Ole thanked the Judge and proceeded. "Vell as I vas saying, I had just loaded
Bessie, my favorite mule, into da trailer and vas driving her down da highvay ven dis huge semi-truck and trailer ran
da stop sign and smacked my truck right in da side. I vas trown into one ditch and Bessie vas trown into da other. I vas hurting real
bad and didn't vant to move." "However, I could hear Bessie moaning and groaning. I knew she was in terrible
shape just by her groans.
Shortly after da accident da Minnesota Highway Patrolman came to da scene. He could hear Bessie moaning
and groaning so he vent over to her.
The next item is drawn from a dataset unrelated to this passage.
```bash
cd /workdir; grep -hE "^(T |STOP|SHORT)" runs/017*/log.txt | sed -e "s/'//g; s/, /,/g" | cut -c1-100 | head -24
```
After he looked at her, and saw her fatal condition, he took out his gun and shot
her right 'tween da eyes. "
"Then the Patrolman came across da road, gun still in hand, looked at me and said, How are
you feeling?'"
"Now vat the vould YOU say?"
==========================
Never Sick
Grandma Jones from the valley had never experienced a sick
day in her life, so she didn't take it kindly when a bad case of the mulligrubs sent her to the hospital for observation.
By the time a pair of husky interns got Grandma tucked into bed, she had managed to complain about everything: the
temperature, the lights, the skimpy gown, the food and the mattress, especially, the mattress.
Suddenly, Grandma spotted
a small plastic item with a button, attached to a cord. "What's that?" she demanded.
"If you need anything in the
middle of the night, Grandma," said one of the interns, "just press that button."
"What does it do, ring a bell?"
she asked.
"No, it turns on a light in the hall for the nurse on duty," the intern replied.
"A light in the
hall?" responded Grandma. "Look, I'm the sick one around here. If the night nurse needs a light on in the hall, she can get
up and switch it on herself."
=================
December 30....
These were sent in by George Kelly of Midwest city, Oklahoma
An elderly gentleman had serious hearing problems for a number of years. He went to the doctor
and the doctor was able to have him fitted for a set of hearing aids that allowed the gentleman to hear 100%.
The elderly gentleman went back in a month to the doctor and the doctor said, 'Your hearing is perfect. Your
family must be really pleased that you can hear again.'
The gentleman replied, 'Oh, I haven't told my family yet.
I just sit around and listen to the conversations.
I've changed my will three times!'
Two elderly gentlemen from a retirement center were sitting on a bench under a tree when one turns to the other
and says: 'Slim, I'm 83 years old now and I'm just full of aches and pains. I know you're about my age. How do you feel?'
Slim says, 'I feel just like a newborn baby.'
'Really!? Like a newborn baby!?'
'Yep. No hair, no teeth, and I think I just wet my pants.'
An elderly couple had dinner at another couple's house, and after eating, the wives left the table and went into
the kitchen.
The two gentlemen were talking, and one said, 'Last night we went out to a new restaurant and it was really great.
I would recommend it very highly.'
The other man said, 'What is the name of the restaurant?'
The first man thought and thought and finally said, 'What is the name of that flower you give to someone you
love? You know... The one that's red and has thorns.'
'Do you mean a rose?'
'Yes, that's the one,' replied the man. He then turned towards the kitchen and yelled, 'Rose, what's the name
of that restaurant we went to last night?'
Hospital regulations require a wheel chair for patients being discharged. However, while working as a student
nurse, I found one elderly gentleman already dressed and sitting on the bed with a suitcase at his feet, who insisted he didn't
need my help to leave the hospital. After a chat about rules being rules, he reluctantly let me wheel him to the elevator.
On the way down I asked him if his wife was meeting him.
'I don't know,' he said. 'She's still upstairs in the bathroom changing out of her hospital gown.'
Couple in their nineties are both having problems remembering things. During a checkup, the doctor tells them
that they're physically okay, but they might want to start writing things down to help them remember
Later that night,
while watching TV, the old man gets up from his chair. 'Want anything while I'm in the kitchen?' he asks.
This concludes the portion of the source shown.